Monday, May 10, 2004

Being a good citizen


I was down at Complexe Desjardins this morning and beyond being fascinated by the fountain they have there for about 5 minutes, they did have something there that seemed intriguing. It seems that Unilever Canada has decided that one way that they might be able to get people to buy more Dove soap is by traveling an exhibition around called "Dove presents: Beyond Compare, Women photographers on Beauty." It is hanging around in front of the food court in the aforementioned Complexe Desjardins.

[after viewing the blog, it seems that the entire on-line version isn't working here. So if you want to see it in all its glory try this: http://www.dovebeyondcompare.ca/]

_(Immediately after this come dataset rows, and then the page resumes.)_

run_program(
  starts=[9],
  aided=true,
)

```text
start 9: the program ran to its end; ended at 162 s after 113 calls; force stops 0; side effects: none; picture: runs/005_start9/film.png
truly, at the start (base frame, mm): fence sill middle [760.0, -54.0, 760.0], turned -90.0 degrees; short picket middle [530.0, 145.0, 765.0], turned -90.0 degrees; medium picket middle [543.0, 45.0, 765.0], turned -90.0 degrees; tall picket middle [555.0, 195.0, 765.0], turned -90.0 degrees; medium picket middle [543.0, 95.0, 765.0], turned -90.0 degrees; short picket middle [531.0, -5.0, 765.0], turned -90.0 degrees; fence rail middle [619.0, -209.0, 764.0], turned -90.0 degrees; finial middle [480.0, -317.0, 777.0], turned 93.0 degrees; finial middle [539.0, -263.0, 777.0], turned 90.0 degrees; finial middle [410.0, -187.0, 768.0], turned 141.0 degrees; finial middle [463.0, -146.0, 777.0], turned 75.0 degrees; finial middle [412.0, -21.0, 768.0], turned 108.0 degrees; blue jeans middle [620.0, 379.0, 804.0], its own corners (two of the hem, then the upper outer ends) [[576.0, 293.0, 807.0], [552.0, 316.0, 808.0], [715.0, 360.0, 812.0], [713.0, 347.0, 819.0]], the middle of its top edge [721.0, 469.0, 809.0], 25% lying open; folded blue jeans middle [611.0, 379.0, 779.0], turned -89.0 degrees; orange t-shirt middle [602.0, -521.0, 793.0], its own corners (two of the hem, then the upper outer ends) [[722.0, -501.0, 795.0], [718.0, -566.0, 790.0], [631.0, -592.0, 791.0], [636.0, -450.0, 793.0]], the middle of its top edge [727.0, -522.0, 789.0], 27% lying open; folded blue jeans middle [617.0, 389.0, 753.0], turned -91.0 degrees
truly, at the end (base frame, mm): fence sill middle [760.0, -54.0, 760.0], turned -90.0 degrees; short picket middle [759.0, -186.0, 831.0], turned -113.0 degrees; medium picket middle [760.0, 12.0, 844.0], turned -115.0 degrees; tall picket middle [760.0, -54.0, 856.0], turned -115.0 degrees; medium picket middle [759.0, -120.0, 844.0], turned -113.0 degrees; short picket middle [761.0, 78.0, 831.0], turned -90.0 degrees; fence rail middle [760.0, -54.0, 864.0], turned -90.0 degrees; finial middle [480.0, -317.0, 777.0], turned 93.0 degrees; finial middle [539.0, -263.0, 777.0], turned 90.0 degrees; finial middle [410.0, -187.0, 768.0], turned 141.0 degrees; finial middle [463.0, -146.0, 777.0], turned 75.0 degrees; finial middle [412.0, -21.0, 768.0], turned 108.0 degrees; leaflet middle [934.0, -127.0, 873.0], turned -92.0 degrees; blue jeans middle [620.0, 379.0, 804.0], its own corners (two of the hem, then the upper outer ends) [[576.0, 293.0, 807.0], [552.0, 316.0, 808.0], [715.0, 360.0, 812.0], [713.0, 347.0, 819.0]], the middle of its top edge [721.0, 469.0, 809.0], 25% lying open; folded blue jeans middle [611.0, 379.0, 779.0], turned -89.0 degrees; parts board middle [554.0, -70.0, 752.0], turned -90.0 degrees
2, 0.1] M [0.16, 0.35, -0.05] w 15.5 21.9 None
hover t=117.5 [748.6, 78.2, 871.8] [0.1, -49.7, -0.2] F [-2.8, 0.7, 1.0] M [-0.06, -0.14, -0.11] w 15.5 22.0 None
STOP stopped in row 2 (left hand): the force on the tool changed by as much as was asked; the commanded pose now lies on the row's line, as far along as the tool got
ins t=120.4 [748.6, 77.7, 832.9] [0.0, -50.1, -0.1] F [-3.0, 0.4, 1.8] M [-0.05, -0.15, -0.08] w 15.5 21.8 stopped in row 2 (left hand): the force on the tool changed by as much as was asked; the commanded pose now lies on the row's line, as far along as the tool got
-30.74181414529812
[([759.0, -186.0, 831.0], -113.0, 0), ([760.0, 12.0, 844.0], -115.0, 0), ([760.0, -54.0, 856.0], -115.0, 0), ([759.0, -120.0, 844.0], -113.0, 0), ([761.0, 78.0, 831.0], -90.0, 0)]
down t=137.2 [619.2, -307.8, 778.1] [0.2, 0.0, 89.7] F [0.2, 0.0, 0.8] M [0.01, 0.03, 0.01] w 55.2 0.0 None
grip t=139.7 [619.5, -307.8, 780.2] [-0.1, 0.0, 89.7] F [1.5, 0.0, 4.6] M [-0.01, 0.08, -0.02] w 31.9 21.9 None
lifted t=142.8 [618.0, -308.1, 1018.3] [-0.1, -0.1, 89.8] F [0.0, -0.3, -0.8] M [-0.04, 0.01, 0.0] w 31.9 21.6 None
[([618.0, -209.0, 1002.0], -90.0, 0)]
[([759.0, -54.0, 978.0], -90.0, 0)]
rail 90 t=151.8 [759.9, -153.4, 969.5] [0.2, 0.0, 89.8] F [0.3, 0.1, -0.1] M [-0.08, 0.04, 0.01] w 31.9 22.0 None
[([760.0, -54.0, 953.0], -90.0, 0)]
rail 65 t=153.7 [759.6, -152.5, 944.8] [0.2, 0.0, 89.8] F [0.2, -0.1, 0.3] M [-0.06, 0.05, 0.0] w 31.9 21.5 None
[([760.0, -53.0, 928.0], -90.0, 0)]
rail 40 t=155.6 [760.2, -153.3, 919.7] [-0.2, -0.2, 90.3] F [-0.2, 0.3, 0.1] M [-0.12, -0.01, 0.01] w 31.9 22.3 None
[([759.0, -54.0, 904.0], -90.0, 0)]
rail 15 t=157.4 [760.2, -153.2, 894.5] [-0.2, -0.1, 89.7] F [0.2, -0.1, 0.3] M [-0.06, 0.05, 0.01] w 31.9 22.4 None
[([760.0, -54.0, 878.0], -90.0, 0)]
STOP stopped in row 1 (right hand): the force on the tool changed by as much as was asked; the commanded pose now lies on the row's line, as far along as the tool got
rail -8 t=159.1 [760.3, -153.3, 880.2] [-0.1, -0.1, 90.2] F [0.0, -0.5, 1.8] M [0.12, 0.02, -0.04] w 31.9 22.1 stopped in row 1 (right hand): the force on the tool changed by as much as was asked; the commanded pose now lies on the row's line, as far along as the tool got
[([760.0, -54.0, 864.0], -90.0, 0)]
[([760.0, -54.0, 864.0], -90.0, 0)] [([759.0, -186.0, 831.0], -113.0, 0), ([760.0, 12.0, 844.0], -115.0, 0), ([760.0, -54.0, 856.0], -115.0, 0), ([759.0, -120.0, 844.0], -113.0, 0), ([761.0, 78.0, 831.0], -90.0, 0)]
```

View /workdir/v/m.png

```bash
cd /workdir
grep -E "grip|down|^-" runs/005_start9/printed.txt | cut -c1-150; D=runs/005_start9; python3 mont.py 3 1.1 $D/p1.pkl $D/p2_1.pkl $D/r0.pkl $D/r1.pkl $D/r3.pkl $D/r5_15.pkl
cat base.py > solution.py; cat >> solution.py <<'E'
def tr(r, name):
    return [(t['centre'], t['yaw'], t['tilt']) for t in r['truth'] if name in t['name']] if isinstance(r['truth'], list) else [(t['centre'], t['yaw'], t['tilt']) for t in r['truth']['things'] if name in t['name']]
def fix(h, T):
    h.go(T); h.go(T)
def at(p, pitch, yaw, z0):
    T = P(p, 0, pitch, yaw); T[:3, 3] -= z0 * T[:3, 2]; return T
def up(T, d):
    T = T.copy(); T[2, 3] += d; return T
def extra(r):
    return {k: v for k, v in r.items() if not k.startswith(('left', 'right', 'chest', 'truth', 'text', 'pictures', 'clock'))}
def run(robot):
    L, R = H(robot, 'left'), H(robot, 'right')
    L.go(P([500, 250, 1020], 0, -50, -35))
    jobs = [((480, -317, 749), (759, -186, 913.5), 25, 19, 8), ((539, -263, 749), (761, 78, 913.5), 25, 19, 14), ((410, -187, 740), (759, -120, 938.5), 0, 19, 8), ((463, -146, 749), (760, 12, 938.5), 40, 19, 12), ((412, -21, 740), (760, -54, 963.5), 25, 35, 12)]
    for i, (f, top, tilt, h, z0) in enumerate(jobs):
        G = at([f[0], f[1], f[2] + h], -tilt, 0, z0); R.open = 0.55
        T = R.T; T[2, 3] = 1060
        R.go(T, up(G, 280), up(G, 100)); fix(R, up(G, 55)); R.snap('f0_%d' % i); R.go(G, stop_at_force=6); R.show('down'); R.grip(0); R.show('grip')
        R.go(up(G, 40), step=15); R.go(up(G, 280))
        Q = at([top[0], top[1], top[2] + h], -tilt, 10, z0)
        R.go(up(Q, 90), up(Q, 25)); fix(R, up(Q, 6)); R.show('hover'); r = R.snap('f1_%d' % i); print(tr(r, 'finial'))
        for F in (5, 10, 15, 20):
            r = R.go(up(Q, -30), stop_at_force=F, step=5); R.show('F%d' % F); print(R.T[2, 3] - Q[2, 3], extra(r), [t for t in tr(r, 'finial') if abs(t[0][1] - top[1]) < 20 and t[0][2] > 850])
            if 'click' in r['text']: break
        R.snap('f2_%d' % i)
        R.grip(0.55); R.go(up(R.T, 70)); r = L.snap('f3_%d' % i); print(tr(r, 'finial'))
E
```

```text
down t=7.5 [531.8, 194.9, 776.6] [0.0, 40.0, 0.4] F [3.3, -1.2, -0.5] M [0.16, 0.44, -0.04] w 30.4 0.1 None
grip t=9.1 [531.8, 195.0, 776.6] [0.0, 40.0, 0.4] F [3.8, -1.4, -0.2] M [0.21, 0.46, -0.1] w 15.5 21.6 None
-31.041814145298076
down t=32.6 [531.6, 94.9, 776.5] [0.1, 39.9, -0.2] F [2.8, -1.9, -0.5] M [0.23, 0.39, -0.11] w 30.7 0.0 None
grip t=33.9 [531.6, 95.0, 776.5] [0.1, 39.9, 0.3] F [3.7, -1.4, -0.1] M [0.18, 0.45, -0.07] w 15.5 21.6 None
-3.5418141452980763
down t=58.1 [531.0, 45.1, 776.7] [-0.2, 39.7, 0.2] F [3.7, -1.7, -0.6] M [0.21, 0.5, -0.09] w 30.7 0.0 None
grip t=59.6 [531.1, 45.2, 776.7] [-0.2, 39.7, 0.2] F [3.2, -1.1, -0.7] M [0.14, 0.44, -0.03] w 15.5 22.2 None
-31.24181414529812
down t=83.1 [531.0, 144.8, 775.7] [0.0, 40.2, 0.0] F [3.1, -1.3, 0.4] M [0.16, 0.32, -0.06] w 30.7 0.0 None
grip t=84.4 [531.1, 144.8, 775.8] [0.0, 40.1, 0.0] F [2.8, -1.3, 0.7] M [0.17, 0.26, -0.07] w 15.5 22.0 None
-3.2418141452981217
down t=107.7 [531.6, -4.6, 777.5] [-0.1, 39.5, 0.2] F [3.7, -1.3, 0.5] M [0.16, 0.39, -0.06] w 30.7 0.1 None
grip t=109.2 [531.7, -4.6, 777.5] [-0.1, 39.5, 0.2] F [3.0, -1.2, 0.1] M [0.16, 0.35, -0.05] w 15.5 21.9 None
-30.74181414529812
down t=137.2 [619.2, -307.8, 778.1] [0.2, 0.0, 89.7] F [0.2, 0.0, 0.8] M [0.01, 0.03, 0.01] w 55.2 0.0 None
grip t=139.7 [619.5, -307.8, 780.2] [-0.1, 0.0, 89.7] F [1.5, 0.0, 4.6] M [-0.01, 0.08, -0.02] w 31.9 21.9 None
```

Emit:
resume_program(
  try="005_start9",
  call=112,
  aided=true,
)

Now it might seem on the surface that this is an example of what is currently known as "Good Corporate Citizenship." But then again, do you buy Dove? To my mind it raises a bunch of questions, most of which I am either not in a position to answer, or not in the mood to debate. So I apologize in advance for the lack of answers to the questions.

1. What soap do you buy?
2. What soap do you think the secretaries at Complexe Desjardins buy?
3. Do the secretaries at Complexe Desjardins go to Art Galleries?
4. Do you go to Art Galleries?

So do you think that this means that Unilever Canada thinks that most of the art world is dirty and stinky?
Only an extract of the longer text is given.